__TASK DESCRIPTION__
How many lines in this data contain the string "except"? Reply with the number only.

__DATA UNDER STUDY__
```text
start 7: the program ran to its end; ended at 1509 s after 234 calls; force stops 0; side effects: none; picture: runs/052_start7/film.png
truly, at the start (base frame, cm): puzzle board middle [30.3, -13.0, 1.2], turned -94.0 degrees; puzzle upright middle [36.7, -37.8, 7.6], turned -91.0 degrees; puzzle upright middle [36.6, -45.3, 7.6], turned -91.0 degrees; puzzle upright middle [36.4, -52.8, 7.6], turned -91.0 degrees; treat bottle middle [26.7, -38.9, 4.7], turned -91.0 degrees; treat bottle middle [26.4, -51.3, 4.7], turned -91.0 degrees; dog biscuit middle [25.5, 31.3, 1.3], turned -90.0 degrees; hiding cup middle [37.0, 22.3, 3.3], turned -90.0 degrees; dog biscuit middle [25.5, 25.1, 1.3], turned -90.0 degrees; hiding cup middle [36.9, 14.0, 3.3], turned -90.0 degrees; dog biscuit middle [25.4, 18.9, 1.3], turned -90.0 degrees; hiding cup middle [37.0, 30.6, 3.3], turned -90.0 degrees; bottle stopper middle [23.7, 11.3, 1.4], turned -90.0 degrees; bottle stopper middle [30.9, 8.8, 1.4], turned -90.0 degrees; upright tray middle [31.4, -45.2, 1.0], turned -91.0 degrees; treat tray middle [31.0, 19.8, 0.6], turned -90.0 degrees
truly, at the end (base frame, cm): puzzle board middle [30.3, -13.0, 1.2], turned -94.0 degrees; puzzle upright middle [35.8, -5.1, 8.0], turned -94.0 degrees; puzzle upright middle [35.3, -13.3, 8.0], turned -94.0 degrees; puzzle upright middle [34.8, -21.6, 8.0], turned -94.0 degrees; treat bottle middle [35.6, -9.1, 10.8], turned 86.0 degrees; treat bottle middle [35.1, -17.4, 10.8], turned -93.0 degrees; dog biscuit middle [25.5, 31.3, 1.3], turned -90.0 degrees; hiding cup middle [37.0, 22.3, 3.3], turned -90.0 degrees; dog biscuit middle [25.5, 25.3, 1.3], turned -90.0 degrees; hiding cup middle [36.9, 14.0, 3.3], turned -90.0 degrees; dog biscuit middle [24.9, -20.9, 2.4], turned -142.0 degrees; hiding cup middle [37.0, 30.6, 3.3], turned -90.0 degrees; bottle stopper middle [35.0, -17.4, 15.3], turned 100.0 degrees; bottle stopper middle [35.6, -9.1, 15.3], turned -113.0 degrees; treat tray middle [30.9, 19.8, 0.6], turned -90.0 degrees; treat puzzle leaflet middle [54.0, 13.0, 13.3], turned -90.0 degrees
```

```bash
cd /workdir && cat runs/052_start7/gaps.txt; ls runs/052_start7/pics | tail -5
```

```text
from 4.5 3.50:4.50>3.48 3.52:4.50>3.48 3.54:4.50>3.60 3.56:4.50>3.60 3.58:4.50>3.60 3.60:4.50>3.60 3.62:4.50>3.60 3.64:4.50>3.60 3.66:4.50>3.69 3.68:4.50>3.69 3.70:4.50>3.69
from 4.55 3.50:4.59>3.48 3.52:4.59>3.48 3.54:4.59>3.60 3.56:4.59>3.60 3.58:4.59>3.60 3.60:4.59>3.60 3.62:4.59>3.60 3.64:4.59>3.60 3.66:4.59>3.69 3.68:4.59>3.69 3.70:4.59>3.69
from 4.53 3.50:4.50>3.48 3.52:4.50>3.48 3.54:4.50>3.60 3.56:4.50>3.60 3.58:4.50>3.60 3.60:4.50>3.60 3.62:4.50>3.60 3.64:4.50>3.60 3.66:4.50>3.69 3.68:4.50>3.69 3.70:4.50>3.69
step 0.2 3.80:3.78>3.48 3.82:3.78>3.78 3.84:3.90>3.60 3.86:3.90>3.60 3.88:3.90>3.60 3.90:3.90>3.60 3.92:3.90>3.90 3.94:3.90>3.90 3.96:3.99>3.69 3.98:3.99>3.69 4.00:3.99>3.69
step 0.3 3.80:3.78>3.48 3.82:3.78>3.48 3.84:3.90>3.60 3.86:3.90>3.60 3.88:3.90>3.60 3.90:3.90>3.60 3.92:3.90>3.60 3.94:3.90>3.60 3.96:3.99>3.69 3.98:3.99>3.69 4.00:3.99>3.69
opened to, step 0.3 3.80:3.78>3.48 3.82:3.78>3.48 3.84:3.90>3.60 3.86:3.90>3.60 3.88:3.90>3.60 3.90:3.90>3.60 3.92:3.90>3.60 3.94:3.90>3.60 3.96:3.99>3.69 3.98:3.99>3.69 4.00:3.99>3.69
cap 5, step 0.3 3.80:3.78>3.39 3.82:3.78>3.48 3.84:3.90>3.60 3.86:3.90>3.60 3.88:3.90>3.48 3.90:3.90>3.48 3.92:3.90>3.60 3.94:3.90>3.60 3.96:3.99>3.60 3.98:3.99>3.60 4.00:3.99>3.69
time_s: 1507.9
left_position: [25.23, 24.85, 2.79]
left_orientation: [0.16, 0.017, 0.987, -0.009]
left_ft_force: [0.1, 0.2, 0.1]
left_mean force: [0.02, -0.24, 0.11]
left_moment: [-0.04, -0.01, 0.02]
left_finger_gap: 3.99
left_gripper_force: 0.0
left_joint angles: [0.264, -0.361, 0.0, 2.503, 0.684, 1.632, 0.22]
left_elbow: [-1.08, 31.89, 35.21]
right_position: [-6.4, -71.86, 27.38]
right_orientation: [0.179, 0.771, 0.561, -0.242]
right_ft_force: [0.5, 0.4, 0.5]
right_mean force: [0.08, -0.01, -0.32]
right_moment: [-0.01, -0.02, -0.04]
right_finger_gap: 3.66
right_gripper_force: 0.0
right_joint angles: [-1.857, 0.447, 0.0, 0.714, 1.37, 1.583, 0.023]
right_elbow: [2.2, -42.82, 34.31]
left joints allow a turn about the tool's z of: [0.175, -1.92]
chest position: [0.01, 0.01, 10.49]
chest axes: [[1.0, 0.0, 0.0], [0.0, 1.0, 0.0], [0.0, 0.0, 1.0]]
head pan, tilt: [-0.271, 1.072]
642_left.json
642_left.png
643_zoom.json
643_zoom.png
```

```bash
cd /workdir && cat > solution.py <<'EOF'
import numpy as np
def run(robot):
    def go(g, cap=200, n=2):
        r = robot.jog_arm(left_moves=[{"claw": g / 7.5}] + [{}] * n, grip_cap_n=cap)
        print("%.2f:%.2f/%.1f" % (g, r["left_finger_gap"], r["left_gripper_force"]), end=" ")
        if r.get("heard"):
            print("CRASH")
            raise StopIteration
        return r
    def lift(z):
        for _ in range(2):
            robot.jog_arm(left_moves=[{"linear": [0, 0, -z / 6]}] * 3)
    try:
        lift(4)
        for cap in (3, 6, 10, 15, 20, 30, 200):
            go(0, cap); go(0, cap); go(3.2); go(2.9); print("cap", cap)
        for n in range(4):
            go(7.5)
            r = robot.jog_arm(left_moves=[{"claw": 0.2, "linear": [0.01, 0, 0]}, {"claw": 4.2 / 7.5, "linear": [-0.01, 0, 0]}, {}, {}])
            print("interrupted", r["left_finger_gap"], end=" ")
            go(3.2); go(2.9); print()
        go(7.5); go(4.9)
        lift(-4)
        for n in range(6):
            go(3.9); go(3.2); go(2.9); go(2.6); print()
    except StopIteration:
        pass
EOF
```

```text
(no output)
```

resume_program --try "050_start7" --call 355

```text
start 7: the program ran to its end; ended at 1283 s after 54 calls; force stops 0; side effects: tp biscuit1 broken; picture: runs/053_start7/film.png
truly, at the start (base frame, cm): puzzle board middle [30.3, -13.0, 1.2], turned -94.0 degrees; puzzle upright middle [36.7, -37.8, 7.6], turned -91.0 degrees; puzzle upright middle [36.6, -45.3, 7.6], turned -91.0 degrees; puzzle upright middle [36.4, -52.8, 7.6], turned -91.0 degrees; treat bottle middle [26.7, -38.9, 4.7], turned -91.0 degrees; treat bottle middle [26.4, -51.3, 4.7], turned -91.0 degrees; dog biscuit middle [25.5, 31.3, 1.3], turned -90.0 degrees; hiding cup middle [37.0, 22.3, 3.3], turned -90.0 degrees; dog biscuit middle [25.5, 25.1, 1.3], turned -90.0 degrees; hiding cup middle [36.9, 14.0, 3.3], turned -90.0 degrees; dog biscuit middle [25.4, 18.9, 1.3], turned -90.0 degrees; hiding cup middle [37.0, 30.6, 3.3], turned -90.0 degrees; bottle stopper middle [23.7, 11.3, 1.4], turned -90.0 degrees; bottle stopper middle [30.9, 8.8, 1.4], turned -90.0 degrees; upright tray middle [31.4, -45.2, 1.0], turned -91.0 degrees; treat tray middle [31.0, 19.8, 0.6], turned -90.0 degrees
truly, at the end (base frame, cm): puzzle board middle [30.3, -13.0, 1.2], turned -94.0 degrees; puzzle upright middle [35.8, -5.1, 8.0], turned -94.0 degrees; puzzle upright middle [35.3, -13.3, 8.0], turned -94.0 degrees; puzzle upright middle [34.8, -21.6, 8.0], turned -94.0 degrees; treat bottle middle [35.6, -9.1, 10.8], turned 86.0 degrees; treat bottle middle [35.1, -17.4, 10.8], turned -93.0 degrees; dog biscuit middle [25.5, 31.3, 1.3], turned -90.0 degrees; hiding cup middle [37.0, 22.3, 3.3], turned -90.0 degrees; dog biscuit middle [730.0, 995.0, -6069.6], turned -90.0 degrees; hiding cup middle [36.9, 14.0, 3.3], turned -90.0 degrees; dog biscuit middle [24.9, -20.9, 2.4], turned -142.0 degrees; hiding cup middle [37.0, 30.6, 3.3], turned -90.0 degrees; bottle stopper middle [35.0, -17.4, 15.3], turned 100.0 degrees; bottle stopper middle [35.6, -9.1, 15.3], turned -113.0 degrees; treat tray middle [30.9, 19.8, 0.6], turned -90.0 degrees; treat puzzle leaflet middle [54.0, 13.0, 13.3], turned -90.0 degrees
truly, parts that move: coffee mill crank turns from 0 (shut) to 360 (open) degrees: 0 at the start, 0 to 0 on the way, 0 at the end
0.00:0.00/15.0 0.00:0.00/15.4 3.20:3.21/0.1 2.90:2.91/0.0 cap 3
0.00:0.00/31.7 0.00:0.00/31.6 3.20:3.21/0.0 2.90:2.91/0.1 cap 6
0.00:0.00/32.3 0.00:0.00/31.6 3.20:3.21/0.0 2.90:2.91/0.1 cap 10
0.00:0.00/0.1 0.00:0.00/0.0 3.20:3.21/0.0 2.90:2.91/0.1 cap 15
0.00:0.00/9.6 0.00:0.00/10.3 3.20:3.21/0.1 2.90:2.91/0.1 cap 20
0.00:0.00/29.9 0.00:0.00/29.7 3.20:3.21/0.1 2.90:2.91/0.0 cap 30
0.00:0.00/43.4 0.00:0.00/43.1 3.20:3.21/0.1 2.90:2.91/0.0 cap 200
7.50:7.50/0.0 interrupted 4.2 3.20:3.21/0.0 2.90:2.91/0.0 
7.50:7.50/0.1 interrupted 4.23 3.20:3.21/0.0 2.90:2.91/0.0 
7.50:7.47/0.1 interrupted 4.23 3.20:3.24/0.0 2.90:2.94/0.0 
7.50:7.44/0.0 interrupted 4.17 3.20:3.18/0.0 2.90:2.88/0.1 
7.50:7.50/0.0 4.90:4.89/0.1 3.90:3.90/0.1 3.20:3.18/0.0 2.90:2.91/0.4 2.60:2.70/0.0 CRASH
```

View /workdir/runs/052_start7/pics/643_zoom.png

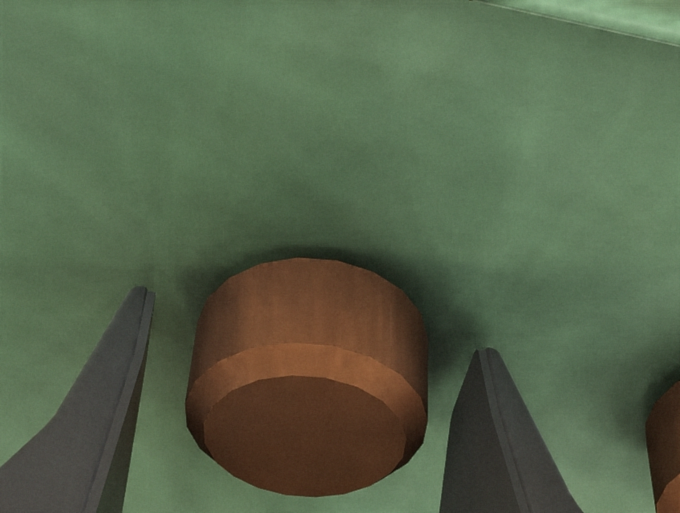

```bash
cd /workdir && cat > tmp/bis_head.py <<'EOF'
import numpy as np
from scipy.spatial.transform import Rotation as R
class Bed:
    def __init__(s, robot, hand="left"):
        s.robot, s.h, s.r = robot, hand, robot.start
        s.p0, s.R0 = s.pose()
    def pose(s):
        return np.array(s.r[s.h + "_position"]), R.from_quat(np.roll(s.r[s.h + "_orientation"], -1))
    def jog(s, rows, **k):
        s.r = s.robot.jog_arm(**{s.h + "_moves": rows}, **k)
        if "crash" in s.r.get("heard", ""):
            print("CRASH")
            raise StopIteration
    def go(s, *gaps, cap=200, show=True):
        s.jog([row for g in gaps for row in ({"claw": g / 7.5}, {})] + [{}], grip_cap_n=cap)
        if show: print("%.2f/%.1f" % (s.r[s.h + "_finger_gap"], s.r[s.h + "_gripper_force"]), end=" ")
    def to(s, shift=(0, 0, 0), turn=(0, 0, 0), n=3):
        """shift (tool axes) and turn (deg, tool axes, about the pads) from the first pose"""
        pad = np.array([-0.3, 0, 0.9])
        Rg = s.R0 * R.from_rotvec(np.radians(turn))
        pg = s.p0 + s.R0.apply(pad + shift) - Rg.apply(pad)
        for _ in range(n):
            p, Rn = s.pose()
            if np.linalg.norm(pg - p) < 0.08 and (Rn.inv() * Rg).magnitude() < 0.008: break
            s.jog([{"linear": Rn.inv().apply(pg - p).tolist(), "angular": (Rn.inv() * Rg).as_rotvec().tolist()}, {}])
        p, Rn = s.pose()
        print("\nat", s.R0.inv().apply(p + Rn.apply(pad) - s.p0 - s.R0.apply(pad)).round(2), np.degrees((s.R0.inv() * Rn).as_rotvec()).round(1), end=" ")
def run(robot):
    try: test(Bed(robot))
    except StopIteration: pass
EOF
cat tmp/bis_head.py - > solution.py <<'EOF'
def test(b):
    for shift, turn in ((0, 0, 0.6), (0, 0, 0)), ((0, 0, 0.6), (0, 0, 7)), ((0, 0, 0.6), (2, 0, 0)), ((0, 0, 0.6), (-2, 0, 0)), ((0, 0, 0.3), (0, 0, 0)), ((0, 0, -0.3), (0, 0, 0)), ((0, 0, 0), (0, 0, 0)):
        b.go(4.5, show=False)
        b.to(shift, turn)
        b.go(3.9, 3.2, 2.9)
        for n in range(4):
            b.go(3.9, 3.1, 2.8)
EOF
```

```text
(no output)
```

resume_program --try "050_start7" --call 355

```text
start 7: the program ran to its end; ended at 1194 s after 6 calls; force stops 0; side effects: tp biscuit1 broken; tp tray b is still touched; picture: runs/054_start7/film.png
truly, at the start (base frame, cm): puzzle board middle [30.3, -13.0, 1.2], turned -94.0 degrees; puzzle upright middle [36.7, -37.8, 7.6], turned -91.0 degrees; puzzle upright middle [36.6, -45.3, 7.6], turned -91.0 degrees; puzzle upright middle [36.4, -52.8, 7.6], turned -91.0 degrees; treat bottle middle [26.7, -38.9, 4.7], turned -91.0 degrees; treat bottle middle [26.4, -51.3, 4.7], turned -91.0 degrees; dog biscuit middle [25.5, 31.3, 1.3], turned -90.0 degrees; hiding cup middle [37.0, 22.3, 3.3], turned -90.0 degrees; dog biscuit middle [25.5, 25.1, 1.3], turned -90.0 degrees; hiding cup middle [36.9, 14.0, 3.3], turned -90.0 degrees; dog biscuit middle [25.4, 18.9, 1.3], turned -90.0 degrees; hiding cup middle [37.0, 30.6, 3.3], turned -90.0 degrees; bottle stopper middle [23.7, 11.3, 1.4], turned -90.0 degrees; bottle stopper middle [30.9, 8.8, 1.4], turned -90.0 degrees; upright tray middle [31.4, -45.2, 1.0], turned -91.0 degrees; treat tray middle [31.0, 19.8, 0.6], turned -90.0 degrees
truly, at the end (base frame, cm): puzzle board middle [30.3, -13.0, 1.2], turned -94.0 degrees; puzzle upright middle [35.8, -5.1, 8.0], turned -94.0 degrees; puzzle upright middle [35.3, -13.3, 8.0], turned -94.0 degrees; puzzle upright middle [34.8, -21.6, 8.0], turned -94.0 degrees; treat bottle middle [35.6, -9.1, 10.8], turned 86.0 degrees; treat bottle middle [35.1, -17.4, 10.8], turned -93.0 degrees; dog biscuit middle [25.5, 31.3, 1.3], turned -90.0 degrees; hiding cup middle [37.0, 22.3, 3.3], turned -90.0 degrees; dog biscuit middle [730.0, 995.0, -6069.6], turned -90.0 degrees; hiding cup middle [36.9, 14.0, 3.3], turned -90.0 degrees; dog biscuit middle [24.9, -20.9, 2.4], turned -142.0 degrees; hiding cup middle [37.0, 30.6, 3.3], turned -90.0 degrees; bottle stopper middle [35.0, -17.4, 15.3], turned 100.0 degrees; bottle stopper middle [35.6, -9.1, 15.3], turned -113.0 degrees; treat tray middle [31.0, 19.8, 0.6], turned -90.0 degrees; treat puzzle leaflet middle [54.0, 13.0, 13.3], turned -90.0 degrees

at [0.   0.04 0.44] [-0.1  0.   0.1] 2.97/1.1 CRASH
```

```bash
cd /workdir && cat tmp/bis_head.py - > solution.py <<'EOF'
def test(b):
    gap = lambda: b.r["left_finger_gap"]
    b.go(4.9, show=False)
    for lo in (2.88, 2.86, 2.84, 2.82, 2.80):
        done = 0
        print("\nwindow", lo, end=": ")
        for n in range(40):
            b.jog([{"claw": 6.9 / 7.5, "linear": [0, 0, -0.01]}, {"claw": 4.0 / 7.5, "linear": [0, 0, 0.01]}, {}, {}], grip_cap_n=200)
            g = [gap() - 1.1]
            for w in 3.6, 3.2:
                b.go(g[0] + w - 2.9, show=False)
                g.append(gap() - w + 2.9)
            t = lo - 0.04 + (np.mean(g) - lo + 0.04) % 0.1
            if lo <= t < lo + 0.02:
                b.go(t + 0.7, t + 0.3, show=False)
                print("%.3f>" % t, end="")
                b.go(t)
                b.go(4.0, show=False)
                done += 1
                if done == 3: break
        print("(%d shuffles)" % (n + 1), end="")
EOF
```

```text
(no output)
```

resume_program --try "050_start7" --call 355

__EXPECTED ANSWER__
2